Será que Isabella parecia desapontada? Isso certamente não era possível, era? Devia estar imaginando coisas. Demi franziu a testa dolorida quando a outra moça pegou a sua mão e examinou o anel de Ben. Esquecera-se de que o estava usando. Não se comparava à esmeralda gigantesca que Isabella trazia junto à aliança de ouro larga.
— E quando será o grande dia? Vai se casar em breve? Com um inglês? Ou com alguém mais, alguém que eu possa conhecer? — a espanhola questionou incisivamente.
— Perdão? — os olhos de Demi se embaçaram quando ela tentou organizar a enxurrada de perguntas em um cérebro que fora repentinamente tomado por uma dor de cabeça de proporções inéditas.
— Você vai se casar com o seu inglês em breve? — Isabella insistiu quando Rosa apareceu do outro lado do pátio para colocar a bandeja de café fresco na mesa debaixo da figueira.
— Sim — Demi afirmou com toda veemência que podia, considerando o modo como estava se sentindo, toda fraca e trêmula, e com a cabeça estourando.

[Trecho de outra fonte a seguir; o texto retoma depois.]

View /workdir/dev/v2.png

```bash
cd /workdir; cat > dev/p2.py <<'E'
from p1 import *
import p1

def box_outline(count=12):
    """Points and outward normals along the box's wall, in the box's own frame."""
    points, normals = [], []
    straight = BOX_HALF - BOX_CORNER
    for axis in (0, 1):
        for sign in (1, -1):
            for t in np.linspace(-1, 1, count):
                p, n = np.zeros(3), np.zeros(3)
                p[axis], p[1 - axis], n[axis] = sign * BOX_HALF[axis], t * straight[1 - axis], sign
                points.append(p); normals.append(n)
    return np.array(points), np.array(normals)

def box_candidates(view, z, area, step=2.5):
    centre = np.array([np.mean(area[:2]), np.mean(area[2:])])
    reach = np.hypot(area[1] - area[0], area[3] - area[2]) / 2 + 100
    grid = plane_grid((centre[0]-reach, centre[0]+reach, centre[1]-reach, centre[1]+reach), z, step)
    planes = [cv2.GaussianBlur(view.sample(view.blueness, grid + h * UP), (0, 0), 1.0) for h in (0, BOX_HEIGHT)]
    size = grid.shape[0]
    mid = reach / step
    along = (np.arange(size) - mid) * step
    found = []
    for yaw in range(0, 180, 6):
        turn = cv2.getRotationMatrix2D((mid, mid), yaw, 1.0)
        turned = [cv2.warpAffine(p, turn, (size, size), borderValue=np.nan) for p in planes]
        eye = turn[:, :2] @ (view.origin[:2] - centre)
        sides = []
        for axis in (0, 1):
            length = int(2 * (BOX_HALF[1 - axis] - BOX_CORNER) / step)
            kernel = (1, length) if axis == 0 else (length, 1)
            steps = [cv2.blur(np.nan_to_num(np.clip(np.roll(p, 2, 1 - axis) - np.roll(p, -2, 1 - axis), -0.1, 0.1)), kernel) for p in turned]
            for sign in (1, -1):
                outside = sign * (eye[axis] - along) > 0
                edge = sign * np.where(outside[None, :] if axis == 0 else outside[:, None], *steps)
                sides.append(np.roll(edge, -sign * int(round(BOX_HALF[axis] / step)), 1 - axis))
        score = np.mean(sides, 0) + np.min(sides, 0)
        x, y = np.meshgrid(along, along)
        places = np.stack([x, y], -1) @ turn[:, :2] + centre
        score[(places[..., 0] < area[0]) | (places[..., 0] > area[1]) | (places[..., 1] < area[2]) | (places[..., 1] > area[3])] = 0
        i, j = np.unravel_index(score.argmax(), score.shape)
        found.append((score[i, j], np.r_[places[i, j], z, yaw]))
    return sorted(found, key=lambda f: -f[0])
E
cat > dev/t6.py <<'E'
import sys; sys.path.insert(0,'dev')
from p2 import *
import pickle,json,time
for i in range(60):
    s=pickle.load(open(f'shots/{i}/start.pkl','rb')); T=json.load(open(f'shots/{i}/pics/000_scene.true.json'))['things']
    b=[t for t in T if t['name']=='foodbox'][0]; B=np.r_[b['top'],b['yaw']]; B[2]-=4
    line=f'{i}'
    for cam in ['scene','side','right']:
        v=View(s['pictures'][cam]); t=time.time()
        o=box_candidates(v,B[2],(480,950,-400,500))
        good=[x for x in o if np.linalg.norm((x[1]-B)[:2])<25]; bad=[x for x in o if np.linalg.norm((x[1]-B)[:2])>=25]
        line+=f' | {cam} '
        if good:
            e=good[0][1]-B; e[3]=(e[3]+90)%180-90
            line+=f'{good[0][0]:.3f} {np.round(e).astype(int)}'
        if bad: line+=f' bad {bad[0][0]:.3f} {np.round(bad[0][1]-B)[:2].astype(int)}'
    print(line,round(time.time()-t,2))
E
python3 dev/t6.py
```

Era uma mentira boba, é claro, mas ela deveria impedir a enxurrada de perguntas enxeridas. Negar exigiria explicações a respeito do noivado interrompido, seus motivos para usar o anel do ex-noivo, explicações as quais não se sentia disposta dar, no momento. Sentiu, com uma tristeza cansada, que nunca mais iria querer conversar com ninguém a respeito de nada.
— Andem até a sombra.
A ordem de Joe foi carregada de tensão. O som da voz atrás de si quase fez com que Demi morresse de susto.
Será que ele escutara a mentira idiota? Provavelmente. Seu coração despencou com a velocidade de um elevador descontrolado. Mas ela poderia explicar mais tarde, é claro que sim. Virou a cabeça à procura dos seus olhos, mas ele já estava se dirigindo para a mesa com Isabella.
Se ele escutou, e deve tê-lo feito — afinal, falara com firmeza e ele não era surdo —, isso não o incomodara nem um pouco. Estava sorridente e relaxado quando puxou a cadeira para a irmã se sentar. No que lhe dizia respeito, Demi poderia se casar com o Diabo em pessoa, que ele não estava nem aí. Ela nunca se sentira tão arrasada.
A Demi tira uma mil conclusões e não acerta em nenhuma MDS.